In Enzler, a bank and trustee in bankruptcy sued a bankruptcy debtor and his wife for a fraudulent conveyance allegedly made by the husband-debtor to the non-debtor wife. One of the defenses raised was that the obligation of debtor to the bank was contingent at the time of the transfer, and depended upon whether collateral held by the bank was sufficient to satisfy the full debt of the bank. The bank was a contingent creditor at the time of the transfer, but a sale had occurred, liquidating the deficiency before the fraudulent transfer action. However, the bank had no judgment when it brought suit. The issue addressed by the court was whether a fraudulent transfer action could be brought based on a debt that was contingent at the time of the transfer.

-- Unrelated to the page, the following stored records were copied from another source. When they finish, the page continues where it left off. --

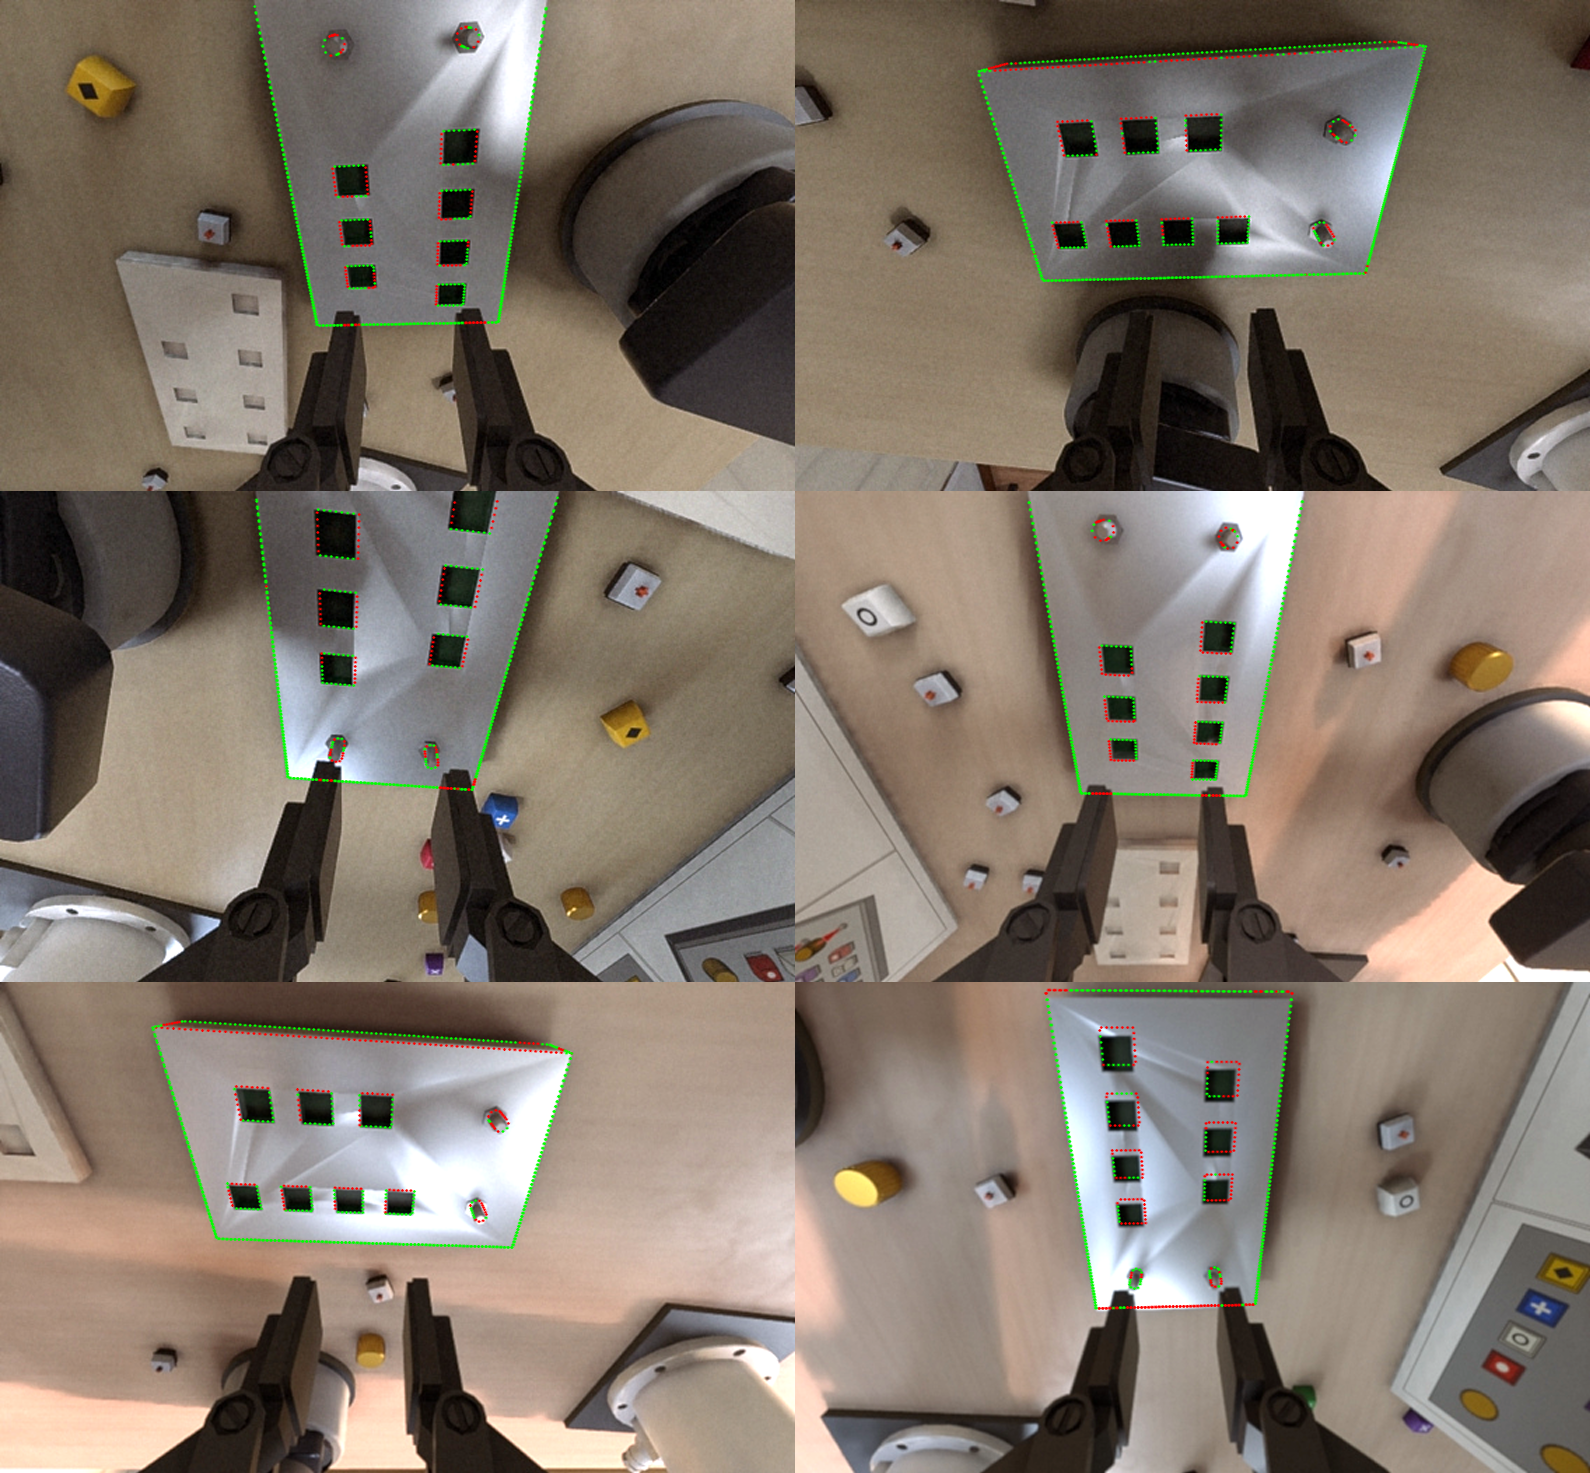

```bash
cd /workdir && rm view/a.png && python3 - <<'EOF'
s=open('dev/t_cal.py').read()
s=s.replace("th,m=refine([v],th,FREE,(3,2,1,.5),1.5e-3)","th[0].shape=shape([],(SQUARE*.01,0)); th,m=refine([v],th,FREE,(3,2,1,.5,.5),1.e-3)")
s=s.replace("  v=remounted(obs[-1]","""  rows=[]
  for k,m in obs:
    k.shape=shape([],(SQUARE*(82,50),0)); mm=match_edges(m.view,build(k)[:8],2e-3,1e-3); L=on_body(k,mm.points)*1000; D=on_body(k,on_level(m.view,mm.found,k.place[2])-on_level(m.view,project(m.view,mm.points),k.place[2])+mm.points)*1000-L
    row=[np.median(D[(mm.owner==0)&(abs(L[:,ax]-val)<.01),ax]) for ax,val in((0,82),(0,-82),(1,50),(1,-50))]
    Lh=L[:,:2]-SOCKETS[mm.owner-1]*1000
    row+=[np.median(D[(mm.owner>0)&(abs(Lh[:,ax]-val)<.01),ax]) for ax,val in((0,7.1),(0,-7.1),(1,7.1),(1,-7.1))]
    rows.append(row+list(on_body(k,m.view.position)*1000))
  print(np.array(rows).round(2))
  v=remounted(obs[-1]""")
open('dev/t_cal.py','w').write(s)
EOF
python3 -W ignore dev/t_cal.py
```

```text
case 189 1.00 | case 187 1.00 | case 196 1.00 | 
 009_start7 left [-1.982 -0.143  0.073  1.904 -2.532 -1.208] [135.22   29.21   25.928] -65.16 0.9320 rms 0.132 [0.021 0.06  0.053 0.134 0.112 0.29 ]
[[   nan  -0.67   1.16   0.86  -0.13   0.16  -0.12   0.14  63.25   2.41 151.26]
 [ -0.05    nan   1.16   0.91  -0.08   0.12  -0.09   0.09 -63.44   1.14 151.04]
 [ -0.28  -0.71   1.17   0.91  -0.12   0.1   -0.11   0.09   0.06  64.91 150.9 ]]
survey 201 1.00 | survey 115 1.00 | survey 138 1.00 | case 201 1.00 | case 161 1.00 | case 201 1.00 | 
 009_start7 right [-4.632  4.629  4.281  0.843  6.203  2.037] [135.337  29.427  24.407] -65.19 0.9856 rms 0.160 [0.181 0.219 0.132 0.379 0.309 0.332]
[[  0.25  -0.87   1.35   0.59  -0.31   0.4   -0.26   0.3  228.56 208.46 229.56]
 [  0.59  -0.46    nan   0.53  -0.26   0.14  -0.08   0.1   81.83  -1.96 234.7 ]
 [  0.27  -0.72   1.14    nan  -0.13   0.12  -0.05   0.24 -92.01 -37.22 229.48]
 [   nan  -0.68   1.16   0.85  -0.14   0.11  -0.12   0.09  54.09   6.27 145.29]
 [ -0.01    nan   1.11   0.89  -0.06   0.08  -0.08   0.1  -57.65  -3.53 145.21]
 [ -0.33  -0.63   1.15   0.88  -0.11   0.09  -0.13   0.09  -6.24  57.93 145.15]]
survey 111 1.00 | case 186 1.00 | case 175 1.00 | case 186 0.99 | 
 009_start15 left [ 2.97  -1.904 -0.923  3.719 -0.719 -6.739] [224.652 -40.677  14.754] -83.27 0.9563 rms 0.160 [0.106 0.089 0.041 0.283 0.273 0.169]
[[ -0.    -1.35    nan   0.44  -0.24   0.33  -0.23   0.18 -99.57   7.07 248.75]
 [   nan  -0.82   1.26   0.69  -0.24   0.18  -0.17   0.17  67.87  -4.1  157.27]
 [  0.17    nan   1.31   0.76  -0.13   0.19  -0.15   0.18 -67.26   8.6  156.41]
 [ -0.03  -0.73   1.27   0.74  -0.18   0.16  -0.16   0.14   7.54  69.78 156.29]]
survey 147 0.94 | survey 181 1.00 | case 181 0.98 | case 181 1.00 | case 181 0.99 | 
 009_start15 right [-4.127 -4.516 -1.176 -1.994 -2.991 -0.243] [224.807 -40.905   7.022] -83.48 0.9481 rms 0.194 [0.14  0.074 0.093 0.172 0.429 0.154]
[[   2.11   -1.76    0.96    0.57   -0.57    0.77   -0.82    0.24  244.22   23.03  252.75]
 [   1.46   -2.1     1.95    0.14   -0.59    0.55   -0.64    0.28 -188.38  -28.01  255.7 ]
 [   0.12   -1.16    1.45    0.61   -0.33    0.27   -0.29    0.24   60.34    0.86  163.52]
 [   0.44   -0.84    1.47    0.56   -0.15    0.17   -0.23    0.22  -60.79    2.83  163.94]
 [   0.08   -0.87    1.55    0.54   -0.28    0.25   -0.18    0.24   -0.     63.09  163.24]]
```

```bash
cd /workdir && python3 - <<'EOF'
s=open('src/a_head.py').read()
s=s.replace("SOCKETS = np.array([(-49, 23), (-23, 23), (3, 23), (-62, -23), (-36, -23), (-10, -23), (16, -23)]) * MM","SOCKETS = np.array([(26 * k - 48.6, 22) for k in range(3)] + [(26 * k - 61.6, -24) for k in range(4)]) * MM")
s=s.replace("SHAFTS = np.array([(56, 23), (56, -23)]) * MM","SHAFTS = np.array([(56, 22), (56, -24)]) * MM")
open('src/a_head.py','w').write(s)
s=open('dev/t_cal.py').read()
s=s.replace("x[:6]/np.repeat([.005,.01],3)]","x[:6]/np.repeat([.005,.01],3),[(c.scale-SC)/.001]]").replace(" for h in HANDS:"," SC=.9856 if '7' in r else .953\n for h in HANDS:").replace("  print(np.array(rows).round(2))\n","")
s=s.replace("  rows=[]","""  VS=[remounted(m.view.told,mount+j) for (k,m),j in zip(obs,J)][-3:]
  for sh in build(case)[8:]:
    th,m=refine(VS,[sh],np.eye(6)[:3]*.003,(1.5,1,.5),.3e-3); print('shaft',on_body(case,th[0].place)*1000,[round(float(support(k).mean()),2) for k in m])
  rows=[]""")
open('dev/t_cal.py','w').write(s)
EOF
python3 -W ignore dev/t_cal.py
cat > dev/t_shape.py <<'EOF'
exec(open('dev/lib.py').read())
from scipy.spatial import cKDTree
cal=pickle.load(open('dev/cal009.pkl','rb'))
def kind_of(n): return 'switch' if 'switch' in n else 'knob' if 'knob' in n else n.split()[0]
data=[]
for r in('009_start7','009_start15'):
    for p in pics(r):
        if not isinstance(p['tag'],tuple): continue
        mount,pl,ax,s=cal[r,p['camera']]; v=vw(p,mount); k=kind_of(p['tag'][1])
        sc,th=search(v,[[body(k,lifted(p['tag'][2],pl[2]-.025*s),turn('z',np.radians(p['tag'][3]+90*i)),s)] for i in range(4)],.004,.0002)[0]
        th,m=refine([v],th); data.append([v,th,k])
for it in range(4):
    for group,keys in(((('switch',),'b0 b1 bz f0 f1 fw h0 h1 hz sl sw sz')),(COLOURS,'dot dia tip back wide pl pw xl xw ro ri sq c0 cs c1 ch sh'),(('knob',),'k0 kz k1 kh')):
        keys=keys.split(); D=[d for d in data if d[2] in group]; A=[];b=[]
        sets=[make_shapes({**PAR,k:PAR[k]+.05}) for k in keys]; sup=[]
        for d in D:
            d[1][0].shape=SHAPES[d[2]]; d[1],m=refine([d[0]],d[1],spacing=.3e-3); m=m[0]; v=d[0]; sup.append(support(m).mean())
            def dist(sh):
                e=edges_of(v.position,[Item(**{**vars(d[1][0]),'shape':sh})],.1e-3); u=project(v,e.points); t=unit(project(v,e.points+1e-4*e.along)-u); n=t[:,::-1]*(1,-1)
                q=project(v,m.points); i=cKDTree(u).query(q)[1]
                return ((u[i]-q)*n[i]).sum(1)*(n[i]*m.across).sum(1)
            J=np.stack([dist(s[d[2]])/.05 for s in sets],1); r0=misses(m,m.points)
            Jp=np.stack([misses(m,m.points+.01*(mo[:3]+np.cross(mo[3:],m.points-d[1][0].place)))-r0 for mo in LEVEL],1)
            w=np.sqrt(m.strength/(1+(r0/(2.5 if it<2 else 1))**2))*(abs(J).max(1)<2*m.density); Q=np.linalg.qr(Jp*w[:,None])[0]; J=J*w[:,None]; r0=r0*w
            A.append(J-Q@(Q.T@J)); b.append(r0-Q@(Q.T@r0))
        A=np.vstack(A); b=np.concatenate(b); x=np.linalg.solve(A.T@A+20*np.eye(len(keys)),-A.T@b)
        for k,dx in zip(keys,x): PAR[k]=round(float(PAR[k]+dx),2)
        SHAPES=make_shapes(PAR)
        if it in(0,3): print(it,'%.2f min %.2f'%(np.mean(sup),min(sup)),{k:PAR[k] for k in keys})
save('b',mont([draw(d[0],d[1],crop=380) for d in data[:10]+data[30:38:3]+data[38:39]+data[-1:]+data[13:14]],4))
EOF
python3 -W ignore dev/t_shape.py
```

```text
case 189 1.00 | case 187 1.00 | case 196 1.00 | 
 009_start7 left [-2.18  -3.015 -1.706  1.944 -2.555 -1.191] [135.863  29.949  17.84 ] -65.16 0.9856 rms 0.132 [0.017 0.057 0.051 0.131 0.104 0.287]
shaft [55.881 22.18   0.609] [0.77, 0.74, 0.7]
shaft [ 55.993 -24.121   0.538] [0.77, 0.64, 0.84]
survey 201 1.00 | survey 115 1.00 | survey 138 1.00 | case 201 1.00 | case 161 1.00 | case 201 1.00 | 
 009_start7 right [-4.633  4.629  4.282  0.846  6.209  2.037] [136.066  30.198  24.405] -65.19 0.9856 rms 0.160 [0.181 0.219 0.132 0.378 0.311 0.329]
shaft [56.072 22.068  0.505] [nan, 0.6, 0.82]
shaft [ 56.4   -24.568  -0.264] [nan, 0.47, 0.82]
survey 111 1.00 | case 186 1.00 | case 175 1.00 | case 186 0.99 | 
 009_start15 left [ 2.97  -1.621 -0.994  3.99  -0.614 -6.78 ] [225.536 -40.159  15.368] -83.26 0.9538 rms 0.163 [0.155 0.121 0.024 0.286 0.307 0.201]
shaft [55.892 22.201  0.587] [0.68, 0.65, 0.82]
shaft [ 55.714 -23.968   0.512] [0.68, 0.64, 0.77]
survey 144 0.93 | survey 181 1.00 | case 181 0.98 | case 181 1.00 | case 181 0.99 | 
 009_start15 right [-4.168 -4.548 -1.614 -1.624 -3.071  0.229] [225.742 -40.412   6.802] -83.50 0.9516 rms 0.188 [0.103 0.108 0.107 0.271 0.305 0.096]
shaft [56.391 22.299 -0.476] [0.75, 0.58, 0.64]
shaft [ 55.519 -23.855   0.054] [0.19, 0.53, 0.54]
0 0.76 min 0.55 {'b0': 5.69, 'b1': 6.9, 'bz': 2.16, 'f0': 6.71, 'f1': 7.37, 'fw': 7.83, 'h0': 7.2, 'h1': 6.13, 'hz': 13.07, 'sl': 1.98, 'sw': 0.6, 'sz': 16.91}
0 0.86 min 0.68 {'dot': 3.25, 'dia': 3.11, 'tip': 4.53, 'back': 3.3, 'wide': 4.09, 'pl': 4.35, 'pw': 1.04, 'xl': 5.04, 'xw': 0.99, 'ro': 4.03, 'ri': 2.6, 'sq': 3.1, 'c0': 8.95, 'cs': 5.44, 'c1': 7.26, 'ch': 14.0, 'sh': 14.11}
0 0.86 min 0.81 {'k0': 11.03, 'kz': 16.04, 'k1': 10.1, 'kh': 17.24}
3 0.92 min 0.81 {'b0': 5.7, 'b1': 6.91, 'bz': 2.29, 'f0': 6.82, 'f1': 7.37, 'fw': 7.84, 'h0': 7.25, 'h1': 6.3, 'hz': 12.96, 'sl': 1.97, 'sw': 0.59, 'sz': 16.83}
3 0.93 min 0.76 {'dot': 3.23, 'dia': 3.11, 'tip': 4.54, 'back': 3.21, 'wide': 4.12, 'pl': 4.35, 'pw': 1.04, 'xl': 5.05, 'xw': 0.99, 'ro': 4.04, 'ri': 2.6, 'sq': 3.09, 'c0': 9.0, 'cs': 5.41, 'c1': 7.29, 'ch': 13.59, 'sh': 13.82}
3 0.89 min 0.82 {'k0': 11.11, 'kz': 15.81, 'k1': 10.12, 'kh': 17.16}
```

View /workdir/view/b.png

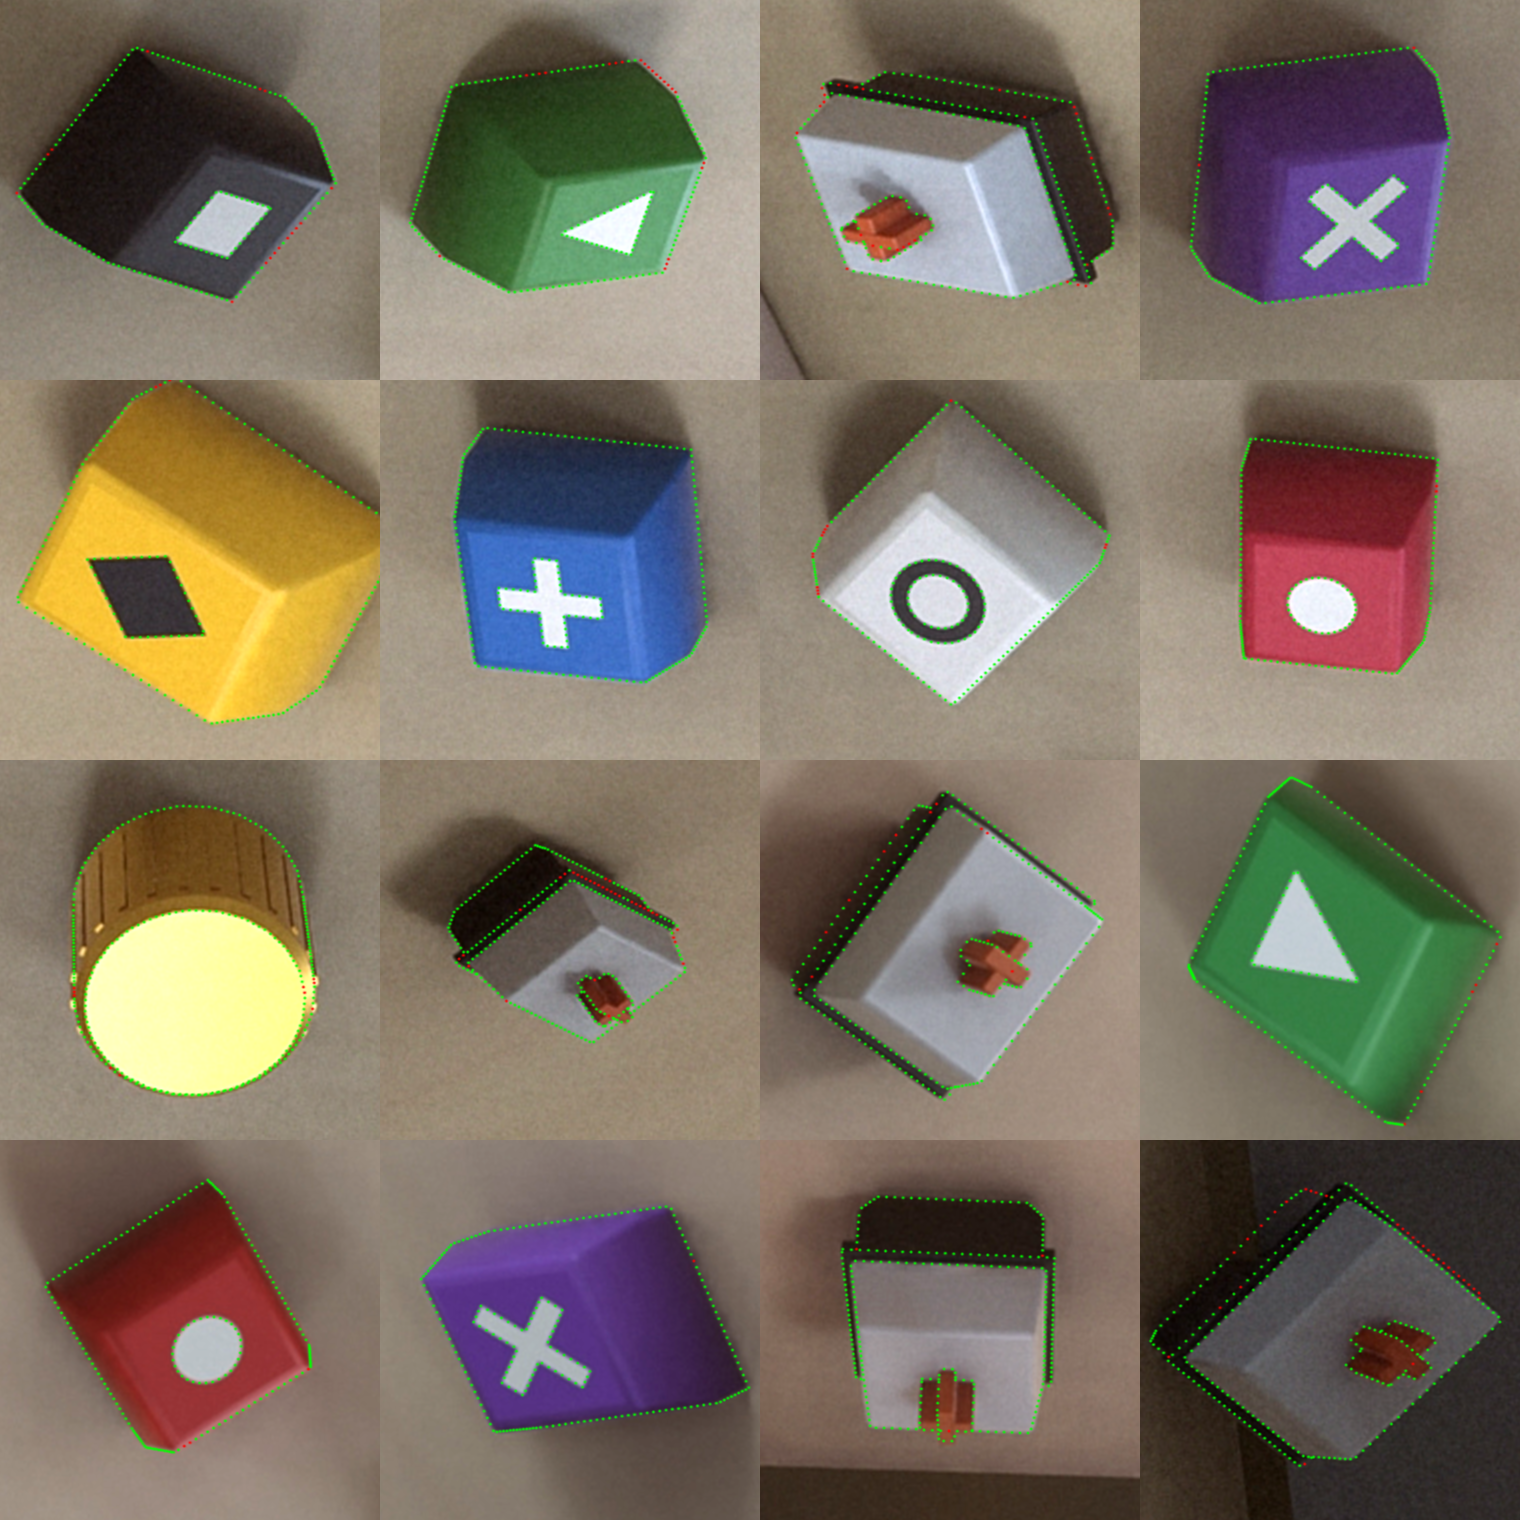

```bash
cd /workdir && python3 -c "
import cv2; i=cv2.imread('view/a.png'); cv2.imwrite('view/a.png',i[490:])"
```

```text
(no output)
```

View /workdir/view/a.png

It did not address whether a prior judgment was necessary, and probably that defense was never raised.

Thus, I conclude that:

  1. Summers v Hagen does not require that a prior judgment exist on the date of the bankruptcy as a condition precedent to bringing Section 544(b) actions based on AS 34.40.010 or any similar common law theory, and any statement in that case to the contrary is dicta; and,
  2. First National Bank of Fairbanks v Enzler does not support the proposition that a prior judgment is not necessary since that issue was not addressed.

I am confident, however, that the Supreme Court of Alaska would resolve this problem simply by reference to Rule 18(b).

5. CONCLUSION- A separate, nonfinal order will be entered denying the BRA defendants' motion for dismissal of the Section 544(b) common law and statutory counts.

Dated: November 11, 1998


U.S. Bankruptcy Judge


1. AS 34.40.010, et seq.

2. 11 USC Section 548.

3. 11 USC Section 544(b) and AS 34.40.010, et seq.

4. 11 USC Section 547.

5. FRCP 12(b)(6), incorporated by FRBP 7012(b).

6. Notice of Filing Defendants' Motion to Dismiss Counts Four, Five, and Six of Plaintiff's Amended Complaint, filed by Brad Ambarian (for various defendants as shown on the list attached to the Notice), Docket Entry 591, filed July 15, 1998.

7. 5 Collier on Bankruptcy (15th Ed Rev 1998), Par. 544.09[1] [all references to "Collier" shall be to 5 Collier on Bankruptcy.

8. Collier at Par. 544.09[2] (footnote omitted).

9. 149 US 451 (1893).

10. Cates at 456.

11. 140 US 106 (1891).

12. 166 NE 783 (NY 1929).

13. Defendants' Motion to Dismiss, in Section 3 (see, footnote 6).

14. Harry v Hertzler, 90 P2d 656, 659 (Okla 1939).

15. Rule 18(b) of the Alaska Rules of Civil Procedure.

16. 369 US 469, 82 SCt 894 (1962).

17. 369 US at 470-71, 82 SCt at 896.

18. Graff v Neiberg, 233 F2d 860, 863 (7th Cir 1956); Combs v Chambers, 283 FSupp 295, 296 (D Okla 1968); United States v Johnson, 245 FSupp 433, 434 (D Ark 1965).

19. 852 P2d 1165 (Alaska 1993).

20. 537 P2d 517 (Alaska 1975).

21. Summers v Hagen at 1169-70.

22. Summers v Hagen at 1170, fn6.

23. 728 P2d 256 (Ariz App1985).

24. United States v Reed, 810 FSupp 1078, 1080 fn 3 (D Alaska 1992).

25. Fireman's Fund Ins. Co. v Maryland Casualty Co., 77 CalRptr2d 296, 309 (CalApp 1998); Malone v Fons, 580 NW2d 697, 701 (WisApp 1998); King v Erickson, 89 F3d 1575, 1582 (Fed Cir 1996).